YDRA, LLC v Mitchell
2014 NY Slip Op 09122 [123 AD3d 1113]
December 31, 2014
Appellate Division, Second Department
Published by New York State Law Reporting Bureau pursuant to Judiciary Law § 431.
As corrected through Wednesday, January 28, 2015


[*1]
  YDRA, LLC, Appellant,
v
John A. Mitchell et al., Defendants, and Paul Sklar, Respondent.

Edelstein & Grossman, New York, N.Y. (Jonathan I. Edelstein of counsel), for appellant.

Meyer, Suozzi, English & Klein, P.C., Garden City, N.Y. (Robert N. Zausmer of counsel), for respondent.

In an action, inter alia, to recover damages for fraud, the plaintiff appeals from an order of the Supreme Court, Queens County (Siegal, J.), dated November 21, 2013, which granted the motion of the defendant Paul Sklar pursuant to CPLR 3211 (a) (1) and (7) to dismiss the complaint insofar as asserted against him.

Ordered that the order is reversed, on the law, with costs, and the motion of the defendant Paul Sklar pursuant to CPLR 3211 (a) (1) and (7) to dismiss the complaint insofar as asserted against him is denied.
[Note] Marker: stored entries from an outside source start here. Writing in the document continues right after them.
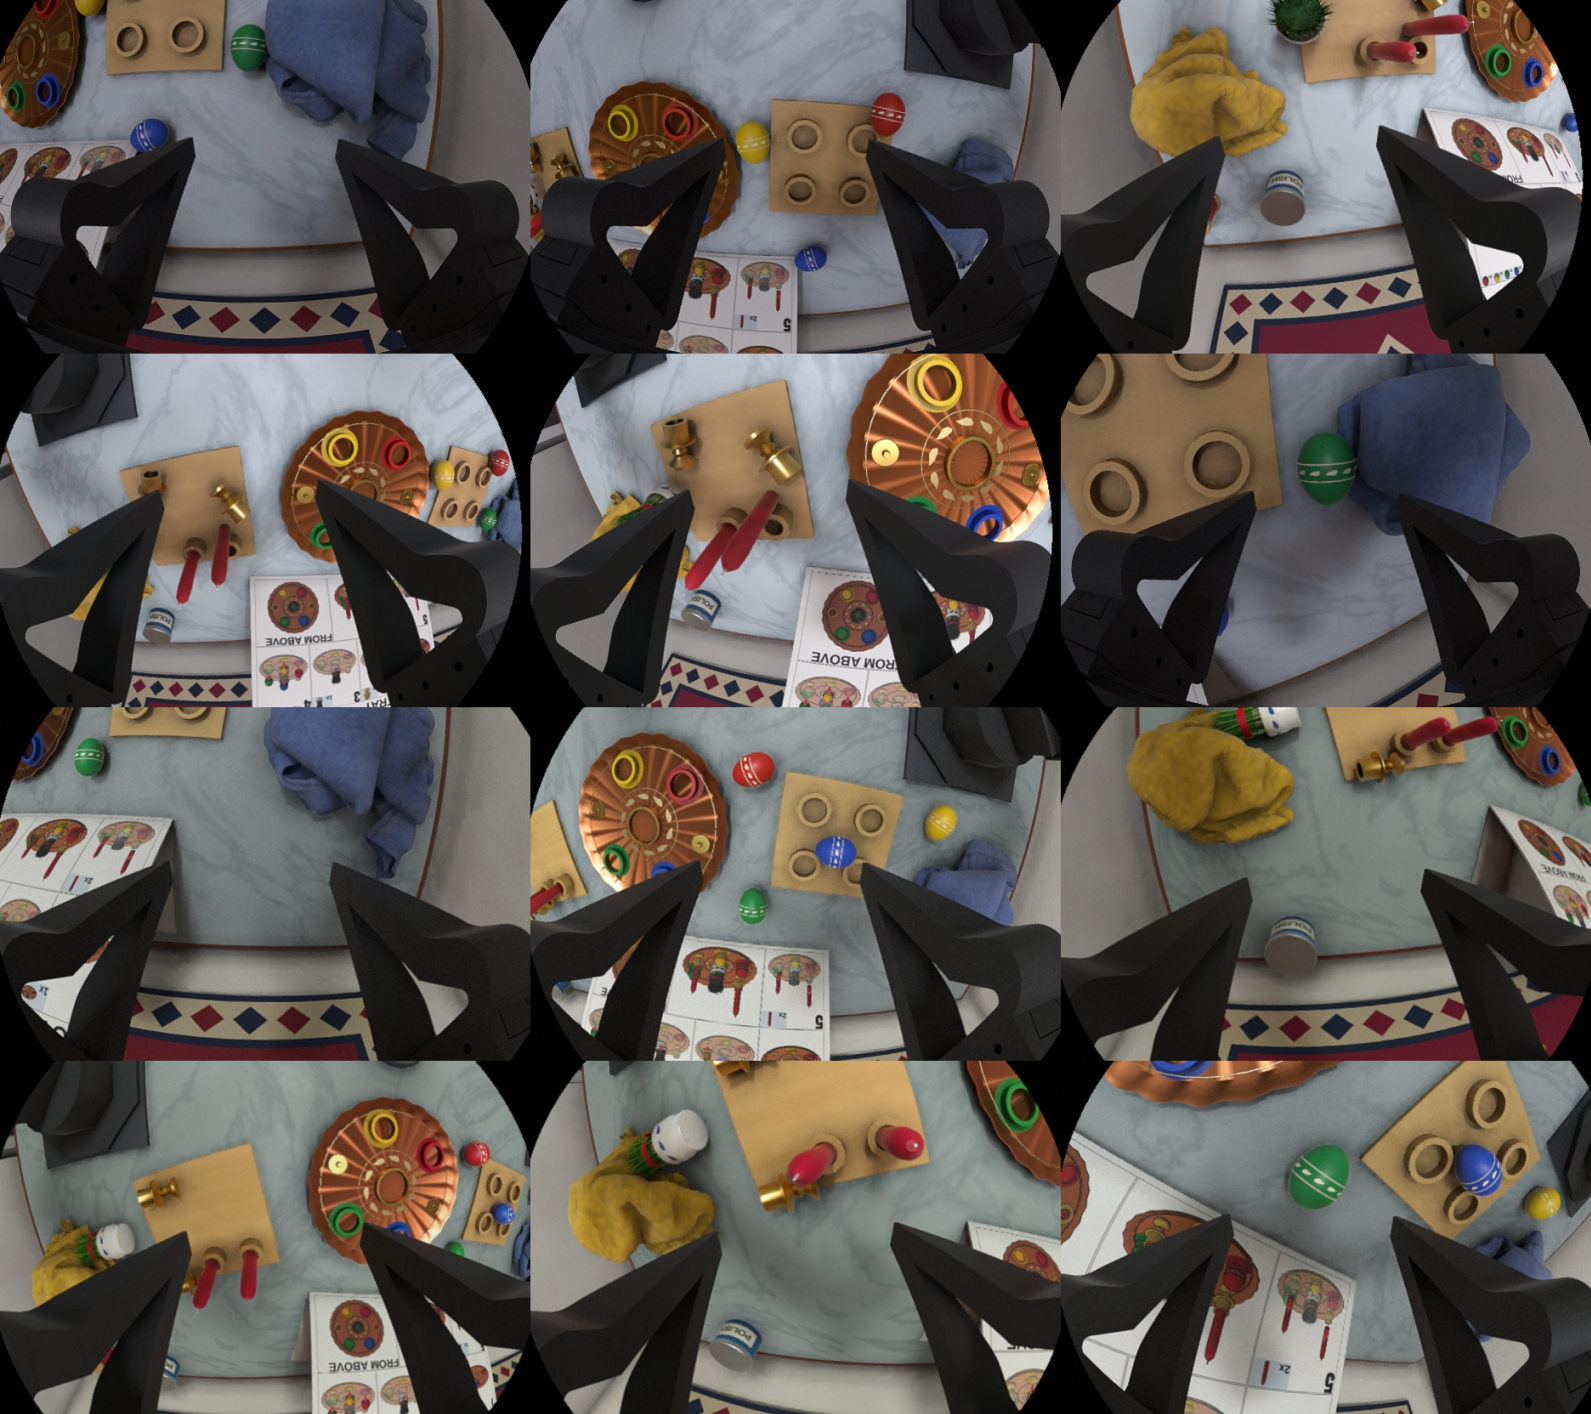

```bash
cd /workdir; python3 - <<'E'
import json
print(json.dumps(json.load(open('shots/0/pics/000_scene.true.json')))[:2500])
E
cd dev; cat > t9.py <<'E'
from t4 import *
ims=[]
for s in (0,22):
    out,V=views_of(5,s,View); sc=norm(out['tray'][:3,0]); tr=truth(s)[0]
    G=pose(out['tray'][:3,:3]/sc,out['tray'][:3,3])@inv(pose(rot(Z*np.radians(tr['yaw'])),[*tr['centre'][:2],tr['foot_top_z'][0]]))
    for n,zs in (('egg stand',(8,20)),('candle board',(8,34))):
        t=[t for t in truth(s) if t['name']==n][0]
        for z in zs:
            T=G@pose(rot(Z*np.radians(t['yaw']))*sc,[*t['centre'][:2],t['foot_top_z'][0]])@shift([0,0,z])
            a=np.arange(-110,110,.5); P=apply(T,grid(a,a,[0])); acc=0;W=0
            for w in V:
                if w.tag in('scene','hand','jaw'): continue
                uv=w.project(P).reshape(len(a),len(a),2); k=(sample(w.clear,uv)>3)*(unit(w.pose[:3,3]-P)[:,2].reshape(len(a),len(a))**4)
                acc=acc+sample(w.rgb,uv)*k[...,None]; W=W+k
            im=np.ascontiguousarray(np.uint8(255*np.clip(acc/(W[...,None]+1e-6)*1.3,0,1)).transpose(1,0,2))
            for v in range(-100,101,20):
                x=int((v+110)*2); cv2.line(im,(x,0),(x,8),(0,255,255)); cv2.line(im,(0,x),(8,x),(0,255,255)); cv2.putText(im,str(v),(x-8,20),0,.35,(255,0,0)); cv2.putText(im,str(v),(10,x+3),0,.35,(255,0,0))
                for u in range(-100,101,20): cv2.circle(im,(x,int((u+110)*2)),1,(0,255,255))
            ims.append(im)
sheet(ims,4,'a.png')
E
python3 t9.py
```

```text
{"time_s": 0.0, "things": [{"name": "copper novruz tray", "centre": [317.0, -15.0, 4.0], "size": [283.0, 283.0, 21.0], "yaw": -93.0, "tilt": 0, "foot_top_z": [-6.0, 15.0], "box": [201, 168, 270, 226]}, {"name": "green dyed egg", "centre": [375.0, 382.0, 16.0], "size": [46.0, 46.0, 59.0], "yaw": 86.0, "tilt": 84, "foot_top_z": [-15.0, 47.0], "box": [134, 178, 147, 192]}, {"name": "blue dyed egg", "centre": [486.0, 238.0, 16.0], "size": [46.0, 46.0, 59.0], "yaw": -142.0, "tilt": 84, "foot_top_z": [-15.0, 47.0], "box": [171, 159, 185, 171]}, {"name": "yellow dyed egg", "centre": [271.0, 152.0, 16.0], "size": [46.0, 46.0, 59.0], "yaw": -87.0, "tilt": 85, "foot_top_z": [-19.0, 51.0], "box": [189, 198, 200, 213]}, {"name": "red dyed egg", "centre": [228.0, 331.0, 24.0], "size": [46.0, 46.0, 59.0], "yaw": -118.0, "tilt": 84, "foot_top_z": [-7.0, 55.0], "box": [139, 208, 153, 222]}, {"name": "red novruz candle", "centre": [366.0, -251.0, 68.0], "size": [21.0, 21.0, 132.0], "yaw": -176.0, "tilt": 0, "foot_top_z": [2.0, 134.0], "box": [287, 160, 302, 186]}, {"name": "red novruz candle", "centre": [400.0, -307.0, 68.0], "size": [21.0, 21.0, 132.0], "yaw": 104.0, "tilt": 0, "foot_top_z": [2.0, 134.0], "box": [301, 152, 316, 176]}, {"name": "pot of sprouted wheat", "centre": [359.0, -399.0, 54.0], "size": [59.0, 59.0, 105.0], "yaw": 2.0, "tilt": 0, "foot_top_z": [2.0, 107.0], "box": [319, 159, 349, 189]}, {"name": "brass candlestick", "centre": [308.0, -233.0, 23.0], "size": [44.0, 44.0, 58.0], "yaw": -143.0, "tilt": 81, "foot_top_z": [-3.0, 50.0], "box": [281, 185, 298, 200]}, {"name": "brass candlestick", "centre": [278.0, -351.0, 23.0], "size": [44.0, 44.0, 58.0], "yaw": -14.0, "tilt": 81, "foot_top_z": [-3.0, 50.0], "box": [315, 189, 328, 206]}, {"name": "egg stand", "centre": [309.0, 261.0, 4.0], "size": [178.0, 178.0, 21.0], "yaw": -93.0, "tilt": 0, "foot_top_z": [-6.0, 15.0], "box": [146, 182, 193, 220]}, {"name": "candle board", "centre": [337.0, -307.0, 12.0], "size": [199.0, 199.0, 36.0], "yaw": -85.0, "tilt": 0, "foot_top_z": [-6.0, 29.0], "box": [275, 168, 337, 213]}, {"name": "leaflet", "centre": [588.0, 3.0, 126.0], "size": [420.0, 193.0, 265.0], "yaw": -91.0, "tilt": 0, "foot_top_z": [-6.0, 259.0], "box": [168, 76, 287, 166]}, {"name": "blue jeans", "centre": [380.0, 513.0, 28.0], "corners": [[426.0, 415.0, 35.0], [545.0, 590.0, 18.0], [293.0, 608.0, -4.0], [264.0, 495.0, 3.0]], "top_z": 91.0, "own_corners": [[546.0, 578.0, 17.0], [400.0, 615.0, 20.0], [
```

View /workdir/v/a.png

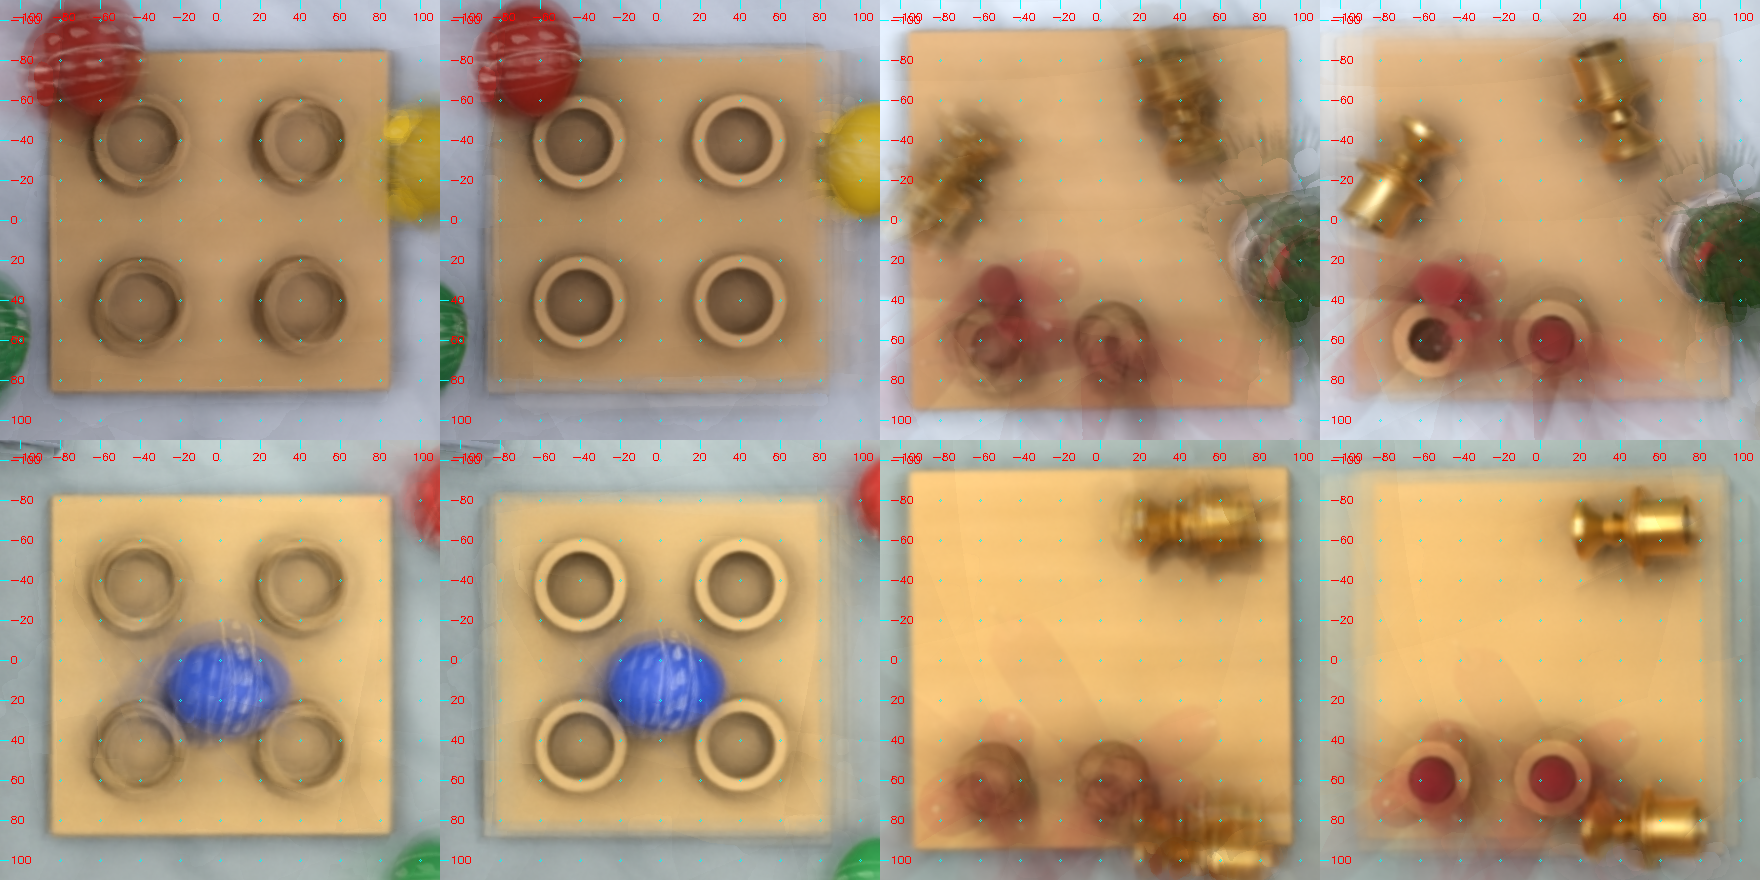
A motion pursuant to CPLR 3211 (a) (1) to dismiss based on documentary evidence may be appropriately granted "only where the documentary evidence utterly refutes plaintiff's factual allegations, conclusively establishing a defense as a matter of law" (Goshen v Mutual Life Ins. Co. of N.Y., 98 NY2d 314, 326 [2002]; see Suchmacher v Manana Grocery, 73 AD3d 1017 [2010]; Fontanetta v John Doe 1, 73 AD3d 78, 83 [2010]).

On a motion pursuant to CPLR 3211 (a) (7) to dismiss for failure to state a cause of action, the court must accept the facts alleged in the complaint as true, accord the plaintiff the benefit of every possible favorable inference, and determine only whether the facts as alleged fit within any cognizable legal theory (see Goshen v Mutual Life Ins. Co. of N.Y., 98 NY2d at 326; Leon v Martinez, 84 NY2d 83, 87 [1994]). Where, as here, evidentiary material is submitted and considered on a motion pursuant to CPLR 3211 (a) (7), and the motion is not converted into one for summary judgment, the question becomes whether the plaintiff has a cause of action, not whether the plaintiff has stated one, and unless it has been shown that a material fact claimed by the plaintiff to be one is not a fact at all, and unless it can be said that no significant dispute exists regarding it, dismissal should not eventuate (see Guggenheimer v Ginzburg, 43 NY2d 268, 275 [1977]).

"The elements of a cause of action [alleging] fraud require a material misrepresentation of a fact, knowledge of its falsity, an intent to induce reliance, justifiable reliance [*2]by the plaintiff and damages" (Eurycleia Partners, LP v Seward & Kissel, LLP, 12 NY3d 553, 559 [2009]). A corporate officer may be held personally liable for a fraudulent act committed in his or her capacity as a corporate officer provided that the officer personally participated in the misrepresentation or had actual knowledge of it (see Marine Midland Bank v Russo Produce Co., 50 NY2d 31, 44 [1980]; Buxton Mfg. Co. v Valiant Moving & Stor., 239 AD2d 452, 454 [1997]; I. Towjer, Inc. v Tarran, 236 AD2d 518, 519 [1997]).

As to that branch of the motion of the defendant Paul Sklar which was pursuant to CPLR 3211 (a) (1), his submissions either were not "documentary evidence" within the meaning of CPLR 3211 (a) (1) or did not utterly refute the plaintiff's factual allegations, conclusively establishing a defense as a matter of law (see Fontanetta v John Doe 1, 73 AD3d at 83-86).

As to that branch of Sklar's motion which was pursuant to CPLR 3211 (a) (7), in addressing the allegations made in the second amended complaint that he personally participated in the fraud, Sklar's affidavit failed to demonstrate that these allegations were "not . . . fact[s] at all" (Guggenheimer v Ginzburg, 43 NY2d at 275).

The parties' remaining contentions are without merit.

Accordingly, the Supreme Court should have denied Sklar's motion pursuant to CPLR 3211 (a) (1) and (7) to dismiss the complaint insofar as asserted against him. Rivera, J.P., Leventhal, Chambers and Sgroi, JJ., concur.